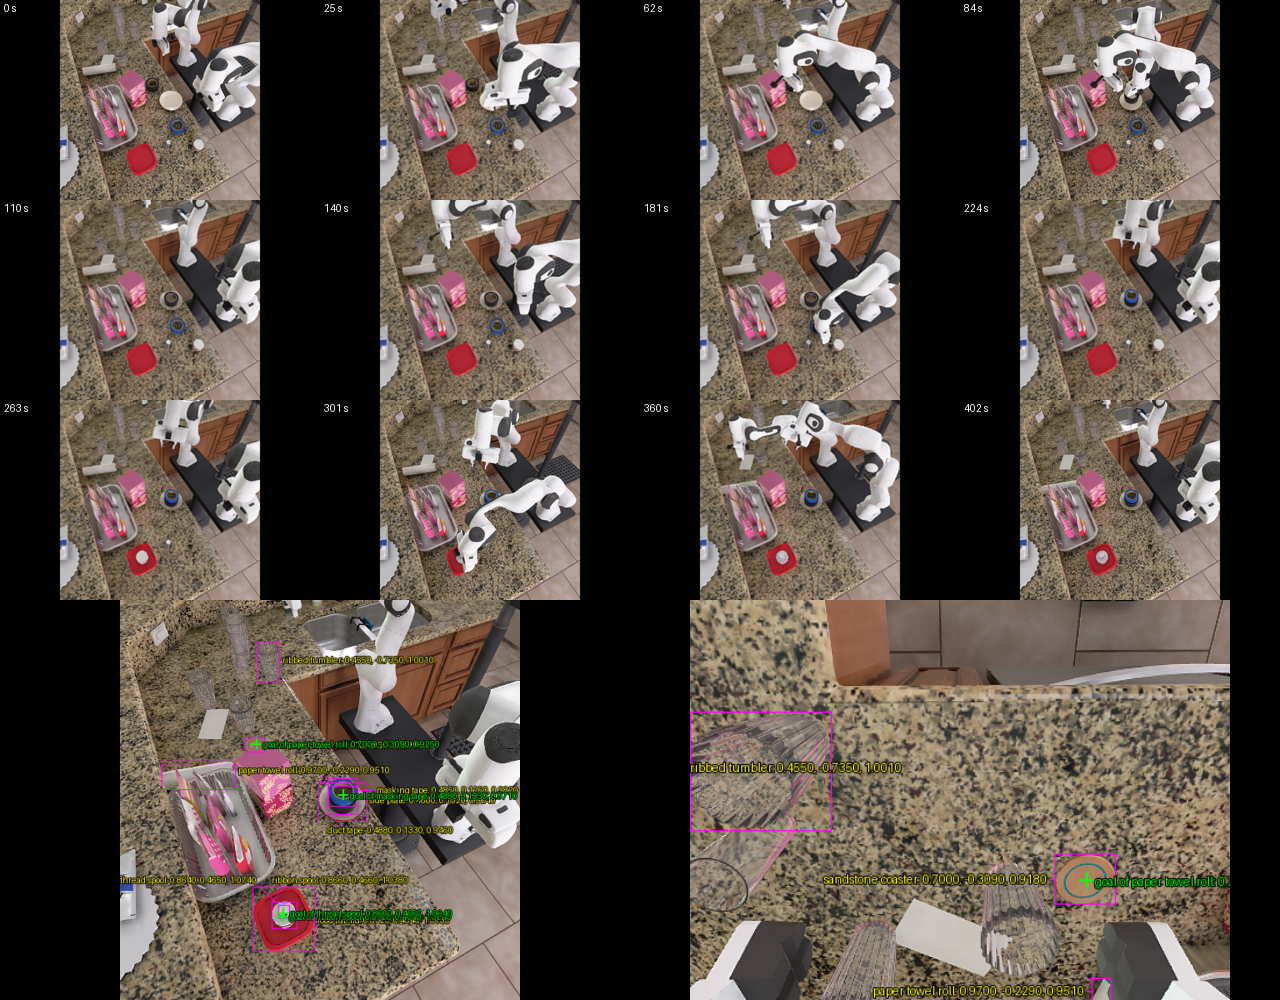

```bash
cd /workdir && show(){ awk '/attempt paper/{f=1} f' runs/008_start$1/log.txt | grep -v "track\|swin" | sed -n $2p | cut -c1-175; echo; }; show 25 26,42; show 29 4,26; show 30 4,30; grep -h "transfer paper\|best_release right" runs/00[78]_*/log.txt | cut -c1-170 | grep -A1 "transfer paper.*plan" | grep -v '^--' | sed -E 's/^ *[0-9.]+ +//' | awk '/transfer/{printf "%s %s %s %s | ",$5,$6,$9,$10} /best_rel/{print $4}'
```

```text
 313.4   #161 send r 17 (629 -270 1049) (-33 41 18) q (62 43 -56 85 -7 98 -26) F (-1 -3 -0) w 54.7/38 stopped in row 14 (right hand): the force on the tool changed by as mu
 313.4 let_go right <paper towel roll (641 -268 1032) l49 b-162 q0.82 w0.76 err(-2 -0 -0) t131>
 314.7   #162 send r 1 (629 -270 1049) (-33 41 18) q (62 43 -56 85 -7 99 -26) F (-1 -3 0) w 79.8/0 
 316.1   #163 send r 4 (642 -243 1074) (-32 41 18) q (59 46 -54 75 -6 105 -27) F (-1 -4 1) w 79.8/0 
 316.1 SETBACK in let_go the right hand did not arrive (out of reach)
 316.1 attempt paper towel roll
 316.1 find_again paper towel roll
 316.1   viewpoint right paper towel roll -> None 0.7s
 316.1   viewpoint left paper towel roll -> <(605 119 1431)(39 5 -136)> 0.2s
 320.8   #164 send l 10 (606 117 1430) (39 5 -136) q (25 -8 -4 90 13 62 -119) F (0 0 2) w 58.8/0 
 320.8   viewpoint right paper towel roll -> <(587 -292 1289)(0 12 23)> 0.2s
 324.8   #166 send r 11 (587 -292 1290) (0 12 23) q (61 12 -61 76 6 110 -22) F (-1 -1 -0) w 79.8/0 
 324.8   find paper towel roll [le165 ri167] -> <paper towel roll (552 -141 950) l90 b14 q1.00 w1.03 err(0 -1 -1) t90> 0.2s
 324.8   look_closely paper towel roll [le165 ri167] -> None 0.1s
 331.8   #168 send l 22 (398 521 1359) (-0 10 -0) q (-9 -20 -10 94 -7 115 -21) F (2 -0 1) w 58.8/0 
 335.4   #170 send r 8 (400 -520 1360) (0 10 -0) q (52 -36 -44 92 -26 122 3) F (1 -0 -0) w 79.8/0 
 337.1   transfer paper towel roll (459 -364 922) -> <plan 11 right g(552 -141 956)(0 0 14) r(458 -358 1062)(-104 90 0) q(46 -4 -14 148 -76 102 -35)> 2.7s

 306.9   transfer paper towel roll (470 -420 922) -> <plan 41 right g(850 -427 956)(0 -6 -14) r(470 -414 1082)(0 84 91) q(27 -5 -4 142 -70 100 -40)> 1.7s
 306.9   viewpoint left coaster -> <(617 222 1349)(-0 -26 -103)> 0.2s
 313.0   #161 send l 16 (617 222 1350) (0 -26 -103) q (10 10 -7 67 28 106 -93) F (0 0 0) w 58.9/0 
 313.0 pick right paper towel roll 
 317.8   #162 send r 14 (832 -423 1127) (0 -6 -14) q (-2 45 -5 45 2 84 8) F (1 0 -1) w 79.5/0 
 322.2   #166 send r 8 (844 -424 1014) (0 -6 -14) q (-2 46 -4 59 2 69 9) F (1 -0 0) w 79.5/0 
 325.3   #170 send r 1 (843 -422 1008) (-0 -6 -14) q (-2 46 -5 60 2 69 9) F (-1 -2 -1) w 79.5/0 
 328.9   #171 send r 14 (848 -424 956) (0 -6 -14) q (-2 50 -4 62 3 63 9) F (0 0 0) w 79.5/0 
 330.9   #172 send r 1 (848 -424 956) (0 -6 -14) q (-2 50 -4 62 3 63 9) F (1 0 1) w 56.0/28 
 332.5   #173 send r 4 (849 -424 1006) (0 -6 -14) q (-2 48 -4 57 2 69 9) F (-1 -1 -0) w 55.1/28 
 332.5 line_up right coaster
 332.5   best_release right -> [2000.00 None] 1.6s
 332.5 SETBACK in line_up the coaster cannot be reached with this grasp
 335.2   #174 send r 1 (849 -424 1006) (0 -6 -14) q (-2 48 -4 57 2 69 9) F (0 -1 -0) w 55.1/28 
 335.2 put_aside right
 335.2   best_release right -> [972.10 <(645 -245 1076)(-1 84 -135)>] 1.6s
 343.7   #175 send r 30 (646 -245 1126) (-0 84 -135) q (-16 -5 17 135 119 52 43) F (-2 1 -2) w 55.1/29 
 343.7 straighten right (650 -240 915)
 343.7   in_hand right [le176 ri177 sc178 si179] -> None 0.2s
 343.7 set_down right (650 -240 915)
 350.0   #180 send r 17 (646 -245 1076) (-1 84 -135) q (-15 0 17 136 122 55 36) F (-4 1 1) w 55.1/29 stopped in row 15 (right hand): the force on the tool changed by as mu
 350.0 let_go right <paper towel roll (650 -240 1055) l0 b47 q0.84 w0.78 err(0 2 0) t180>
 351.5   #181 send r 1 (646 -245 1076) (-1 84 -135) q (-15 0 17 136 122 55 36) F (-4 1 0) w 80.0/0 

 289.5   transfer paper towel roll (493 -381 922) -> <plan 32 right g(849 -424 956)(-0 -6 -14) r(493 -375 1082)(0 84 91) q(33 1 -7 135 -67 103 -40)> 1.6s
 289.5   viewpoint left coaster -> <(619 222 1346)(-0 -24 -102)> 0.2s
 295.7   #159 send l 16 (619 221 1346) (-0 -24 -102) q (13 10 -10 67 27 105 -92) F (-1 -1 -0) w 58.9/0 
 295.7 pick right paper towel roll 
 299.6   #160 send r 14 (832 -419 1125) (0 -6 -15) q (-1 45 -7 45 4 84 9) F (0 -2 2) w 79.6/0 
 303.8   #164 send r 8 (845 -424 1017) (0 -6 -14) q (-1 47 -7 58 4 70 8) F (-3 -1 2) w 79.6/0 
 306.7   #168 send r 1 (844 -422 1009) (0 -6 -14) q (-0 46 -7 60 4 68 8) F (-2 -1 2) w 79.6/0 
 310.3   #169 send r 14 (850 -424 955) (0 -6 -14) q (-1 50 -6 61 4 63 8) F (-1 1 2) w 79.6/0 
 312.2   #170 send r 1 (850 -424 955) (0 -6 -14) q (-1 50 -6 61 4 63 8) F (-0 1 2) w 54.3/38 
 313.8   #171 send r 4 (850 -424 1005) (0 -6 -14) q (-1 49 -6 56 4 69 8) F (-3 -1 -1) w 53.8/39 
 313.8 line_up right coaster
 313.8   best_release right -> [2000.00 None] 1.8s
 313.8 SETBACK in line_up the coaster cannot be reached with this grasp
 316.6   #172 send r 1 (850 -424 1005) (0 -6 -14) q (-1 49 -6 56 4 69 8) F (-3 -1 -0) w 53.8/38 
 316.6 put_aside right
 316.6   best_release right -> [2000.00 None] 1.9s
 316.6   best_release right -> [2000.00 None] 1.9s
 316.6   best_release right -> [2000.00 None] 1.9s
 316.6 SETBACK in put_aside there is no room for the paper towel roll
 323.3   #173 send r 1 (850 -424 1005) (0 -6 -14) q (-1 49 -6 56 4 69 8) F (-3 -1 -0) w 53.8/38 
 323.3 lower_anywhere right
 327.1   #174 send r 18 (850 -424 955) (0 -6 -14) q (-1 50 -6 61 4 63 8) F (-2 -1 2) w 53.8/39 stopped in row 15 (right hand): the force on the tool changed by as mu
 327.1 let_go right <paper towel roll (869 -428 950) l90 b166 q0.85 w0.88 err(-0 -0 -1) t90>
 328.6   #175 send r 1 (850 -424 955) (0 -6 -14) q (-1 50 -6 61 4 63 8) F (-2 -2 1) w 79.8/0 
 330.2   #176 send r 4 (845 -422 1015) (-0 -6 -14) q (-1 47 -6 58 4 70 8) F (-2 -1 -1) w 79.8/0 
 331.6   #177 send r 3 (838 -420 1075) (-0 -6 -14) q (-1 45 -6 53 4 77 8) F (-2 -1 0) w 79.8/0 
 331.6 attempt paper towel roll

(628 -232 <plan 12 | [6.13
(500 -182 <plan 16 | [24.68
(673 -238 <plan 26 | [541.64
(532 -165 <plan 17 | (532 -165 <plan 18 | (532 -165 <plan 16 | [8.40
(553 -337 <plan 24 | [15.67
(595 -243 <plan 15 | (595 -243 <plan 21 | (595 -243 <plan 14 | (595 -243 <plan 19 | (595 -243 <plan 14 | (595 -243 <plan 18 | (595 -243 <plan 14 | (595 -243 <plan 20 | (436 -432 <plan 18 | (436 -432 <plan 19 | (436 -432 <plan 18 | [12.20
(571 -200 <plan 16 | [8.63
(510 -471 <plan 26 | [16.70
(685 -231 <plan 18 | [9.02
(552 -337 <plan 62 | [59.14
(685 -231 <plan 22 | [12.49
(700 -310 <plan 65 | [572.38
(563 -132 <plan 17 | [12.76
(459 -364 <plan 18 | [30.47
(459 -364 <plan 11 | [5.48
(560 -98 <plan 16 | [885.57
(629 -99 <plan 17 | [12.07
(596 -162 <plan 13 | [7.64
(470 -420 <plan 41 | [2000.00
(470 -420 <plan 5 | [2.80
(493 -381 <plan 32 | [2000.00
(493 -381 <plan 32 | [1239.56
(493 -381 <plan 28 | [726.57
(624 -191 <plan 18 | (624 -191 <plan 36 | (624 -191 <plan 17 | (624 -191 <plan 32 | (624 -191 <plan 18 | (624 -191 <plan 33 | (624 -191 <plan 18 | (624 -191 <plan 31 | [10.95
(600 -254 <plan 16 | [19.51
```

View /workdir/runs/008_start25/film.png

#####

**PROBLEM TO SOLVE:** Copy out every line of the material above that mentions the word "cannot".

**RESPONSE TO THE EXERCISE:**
 332.5 SETBACK in line_up the coaster cannot be reached with this grasp
 313.8 SETBACK in line_up the coaster cannot be reached with this grasp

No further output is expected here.